We switched him to low-stakes plans:
- coffee or drinks
- a walk after if it was going well
- no marathon dinner on date one
Why this works: shorter dates make it easier to say yes. If a woman is unsure, “let’s grab a drink for 45 minutes” feels safer than “let’s spend three hours at a restaurant together.”
He also stopped interviewing women. Instead of firing off personal questions like a detective, he used conversation to create rhythm.
Example: Her: “I love hiking.” Him: “Okay, so you’re one of those people who pretends hills are ‘fun.’ What’s your actual favorite trail?”
That’s playful and specific. It’s better than “Nice, I like hiking too.”
He learned to watch for engagement:
- fast replies
- questions back
- teasing
- easy laughter
If those were there, he’d suggest another date before the end: “I’d like to see you again. You free next week?”
Clear beats clever.
The Real Upgrade Was How He Handled Rejection
This is the part most men avoid, but it’s what changed everything.
He didn’t suddenly become the kind of guy every woman loved. That’s fantasy. What changed was his tolerance for normal dating friction.
Some women didn’t reply. Some said yes and canceled. Some went on one date and disappeared. That’s dating. Not a verdict on your worth.
Before coaching, every no hit him like evidence that he wasn’t enough. After coaching, he treated rejection as sorting, not failure.
That mindset mattered because it kept him active.
When he got ghosted, he didn’t spiral for three days. He sent a new message to someone else. When a date didn’t lead anywhere, he didn’t rewrite his personality. He adjusted and kept moving.

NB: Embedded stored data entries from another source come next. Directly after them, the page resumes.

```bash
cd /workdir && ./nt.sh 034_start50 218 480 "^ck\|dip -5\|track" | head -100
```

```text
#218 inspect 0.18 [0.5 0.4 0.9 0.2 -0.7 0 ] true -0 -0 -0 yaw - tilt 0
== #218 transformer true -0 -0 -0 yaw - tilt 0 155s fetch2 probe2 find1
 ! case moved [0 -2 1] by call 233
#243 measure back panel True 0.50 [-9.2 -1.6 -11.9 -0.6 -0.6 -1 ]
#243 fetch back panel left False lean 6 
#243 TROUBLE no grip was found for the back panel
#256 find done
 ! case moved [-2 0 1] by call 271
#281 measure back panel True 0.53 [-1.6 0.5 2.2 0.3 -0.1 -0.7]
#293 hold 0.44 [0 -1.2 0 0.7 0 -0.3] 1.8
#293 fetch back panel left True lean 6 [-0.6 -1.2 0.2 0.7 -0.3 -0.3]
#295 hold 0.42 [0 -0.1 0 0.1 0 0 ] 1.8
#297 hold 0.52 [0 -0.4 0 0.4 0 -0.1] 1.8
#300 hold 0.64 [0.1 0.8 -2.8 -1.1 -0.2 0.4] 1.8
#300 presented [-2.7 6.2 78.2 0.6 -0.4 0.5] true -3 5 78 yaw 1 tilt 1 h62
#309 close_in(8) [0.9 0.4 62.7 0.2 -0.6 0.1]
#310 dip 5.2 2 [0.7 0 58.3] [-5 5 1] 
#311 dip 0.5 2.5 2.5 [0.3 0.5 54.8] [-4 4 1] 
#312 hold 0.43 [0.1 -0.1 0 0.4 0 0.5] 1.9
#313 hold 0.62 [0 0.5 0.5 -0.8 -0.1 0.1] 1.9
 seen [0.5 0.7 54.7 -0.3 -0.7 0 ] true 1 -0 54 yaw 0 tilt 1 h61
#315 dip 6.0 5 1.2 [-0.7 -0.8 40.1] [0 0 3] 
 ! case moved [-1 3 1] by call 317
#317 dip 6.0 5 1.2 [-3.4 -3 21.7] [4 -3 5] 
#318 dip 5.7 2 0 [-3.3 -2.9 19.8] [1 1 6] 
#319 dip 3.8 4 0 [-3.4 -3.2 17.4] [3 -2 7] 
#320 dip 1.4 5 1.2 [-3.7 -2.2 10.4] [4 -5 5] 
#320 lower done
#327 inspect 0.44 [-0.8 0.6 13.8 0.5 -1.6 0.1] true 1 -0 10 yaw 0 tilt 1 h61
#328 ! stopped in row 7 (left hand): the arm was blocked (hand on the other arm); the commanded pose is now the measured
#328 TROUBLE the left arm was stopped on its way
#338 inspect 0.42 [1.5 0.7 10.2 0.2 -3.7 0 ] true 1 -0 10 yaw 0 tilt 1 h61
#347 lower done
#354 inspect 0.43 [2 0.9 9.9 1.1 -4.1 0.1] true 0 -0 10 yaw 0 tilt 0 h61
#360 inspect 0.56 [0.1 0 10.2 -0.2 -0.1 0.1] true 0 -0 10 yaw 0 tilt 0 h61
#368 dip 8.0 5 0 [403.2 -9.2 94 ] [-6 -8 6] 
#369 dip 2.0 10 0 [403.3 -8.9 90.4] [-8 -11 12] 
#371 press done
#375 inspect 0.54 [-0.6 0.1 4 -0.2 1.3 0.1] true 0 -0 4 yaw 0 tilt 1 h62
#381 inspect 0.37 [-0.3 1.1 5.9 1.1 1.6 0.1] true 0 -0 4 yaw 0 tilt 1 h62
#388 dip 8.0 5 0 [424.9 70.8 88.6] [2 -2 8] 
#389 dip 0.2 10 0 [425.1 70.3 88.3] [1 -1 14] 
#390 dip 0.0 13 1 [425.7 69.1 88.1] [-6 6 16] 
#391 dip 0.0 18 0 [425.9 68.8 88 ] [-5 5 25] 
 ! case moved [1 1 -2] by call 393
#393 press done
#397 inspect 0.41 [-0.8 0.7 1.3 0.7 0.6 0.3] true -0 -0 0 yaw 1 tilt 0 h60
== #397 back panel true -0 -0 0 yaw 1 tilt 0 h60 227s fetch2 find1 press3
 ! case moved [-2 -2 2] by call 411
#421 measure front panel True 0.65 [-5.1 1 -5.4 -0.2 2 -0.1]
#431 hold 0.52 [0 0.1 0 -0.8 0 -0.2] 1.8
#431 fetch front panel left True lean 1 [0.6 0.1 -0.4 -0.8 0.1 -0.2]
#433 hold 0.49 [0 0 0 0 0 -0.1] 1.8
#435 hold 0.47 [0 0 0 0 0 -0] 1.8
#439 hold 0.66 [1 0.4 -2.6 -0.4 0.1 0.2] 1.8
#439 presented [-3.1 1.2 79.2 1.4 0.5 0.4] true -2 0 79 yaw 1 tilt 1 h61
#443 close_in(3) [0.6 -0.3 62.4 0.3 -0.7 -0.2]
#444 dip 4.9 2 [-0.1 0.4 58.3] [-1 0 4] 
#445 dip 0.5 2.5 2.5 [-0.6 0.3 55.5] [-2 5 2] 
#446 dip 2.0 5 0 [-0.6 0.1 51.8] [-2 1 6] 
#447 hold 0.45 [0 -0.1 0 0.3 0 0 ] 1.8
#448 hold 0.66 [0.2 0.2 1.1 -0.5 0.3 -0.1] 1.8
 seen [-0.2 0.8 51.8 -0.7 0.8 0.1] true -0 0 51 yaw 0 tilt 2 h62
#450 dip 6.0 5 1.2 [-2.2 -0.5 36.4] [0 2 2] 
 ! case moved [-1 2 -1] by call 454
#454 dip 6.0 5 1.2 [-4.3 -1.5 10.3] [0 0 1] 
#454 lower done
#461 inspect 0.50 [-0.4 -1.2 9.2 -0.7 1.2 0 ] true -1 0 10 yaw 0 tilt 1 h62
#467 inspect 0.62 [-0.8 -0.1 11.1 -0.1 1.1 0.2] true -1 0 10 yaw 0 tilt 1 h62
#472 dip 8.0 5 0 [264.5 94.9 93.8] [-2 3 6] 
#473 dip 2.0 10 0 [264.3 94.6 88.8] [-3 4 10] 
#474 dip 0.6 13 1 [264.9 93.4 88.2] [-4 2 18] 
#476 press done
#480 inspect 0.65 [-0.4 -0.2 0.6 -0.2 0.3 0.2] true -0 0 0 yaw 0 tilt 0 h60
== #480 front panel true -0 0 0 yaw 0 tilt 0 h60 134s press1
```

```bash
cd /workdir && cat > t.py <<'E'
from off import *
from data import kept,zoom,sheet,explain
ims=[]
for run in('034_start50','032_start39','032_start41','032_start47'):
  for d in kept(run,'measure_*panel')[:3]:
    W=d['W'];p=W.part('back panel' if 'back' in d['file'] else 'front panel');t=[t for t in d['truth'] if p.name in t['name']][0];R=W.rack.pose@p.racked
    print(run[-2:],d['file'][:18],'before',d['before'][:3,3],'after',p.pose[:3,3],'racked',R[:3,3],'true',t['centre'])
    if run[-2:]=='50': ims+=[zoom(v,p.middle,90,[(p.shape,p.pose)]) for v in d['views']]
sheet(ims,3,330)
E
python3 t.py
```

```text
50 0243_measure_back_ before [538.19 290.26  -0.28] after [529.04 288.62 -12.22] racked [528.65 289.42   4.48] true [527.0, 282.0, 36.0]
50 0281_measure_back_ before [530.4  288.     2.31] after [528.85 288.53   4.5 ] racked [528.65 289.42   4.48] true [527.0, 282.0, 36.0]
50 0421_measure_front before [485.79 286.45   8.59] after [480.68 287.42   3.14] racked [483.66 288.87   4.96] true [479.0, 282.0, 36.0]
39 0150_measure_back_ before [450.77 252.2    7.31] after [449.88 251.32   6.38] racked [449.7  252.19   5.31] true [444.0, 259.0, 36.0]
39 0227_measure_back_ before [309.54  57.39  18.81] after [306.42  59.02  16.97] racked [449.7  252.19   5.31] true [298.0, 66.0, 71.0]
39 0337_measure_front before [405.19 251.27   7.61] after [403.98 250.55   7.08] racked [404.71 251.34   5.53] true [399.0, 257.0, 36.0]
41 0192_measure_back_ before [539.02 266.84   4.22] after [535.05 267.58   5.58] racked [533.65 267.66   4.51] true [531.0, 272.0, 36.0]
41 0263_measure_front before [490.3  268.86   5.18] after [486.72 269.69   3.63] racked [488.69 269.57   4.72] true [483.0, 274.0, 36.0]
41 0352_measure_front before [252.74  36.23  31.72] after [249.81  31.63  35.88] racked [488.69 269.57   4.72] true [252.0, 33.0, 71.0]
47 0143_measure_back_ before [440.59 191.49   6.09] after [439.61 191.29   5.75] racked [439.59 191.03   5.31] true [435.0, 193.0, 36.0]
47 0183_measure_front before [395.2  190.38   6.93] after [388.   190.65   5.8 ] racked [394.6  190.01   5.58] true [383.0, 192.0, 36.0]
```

That calmness made him better on dates too. Women can feel when a guy needs this interaction to save his self-esteem. It’s heavy. It’s a lot. Men with options act lighter because they’re not trying to squeeze meaning out of every conversation.
One simple habit helped: he never let one woman become his whole dating life. He kept the pipeline moving. That reduced pressure, which improved his tone, which improved responses. Dating is brutally unromantic like that.
What Actually Got Him to 40 Dates
Not luck. Not fake confidence. Not some “confident” nonsense.
He got more dates because he became easier to read, easier to reply to, and easier to meet.
That meant:
- a profile that sounded like a real man
- photos that matched reality
- texts that moved things forward
- dates that felt simple
- a mindset that didn’t melt down over rejection
None of that is glamorous. It is, however, repeatable.
And repeatable is what gets you dates.
If you want women to say yes more often, stop trying to seem exceptional. Start being clear, specific, and low-pressure. That’s what average men underestimate, and it’s why so many of them do better once they finally get out of their own way.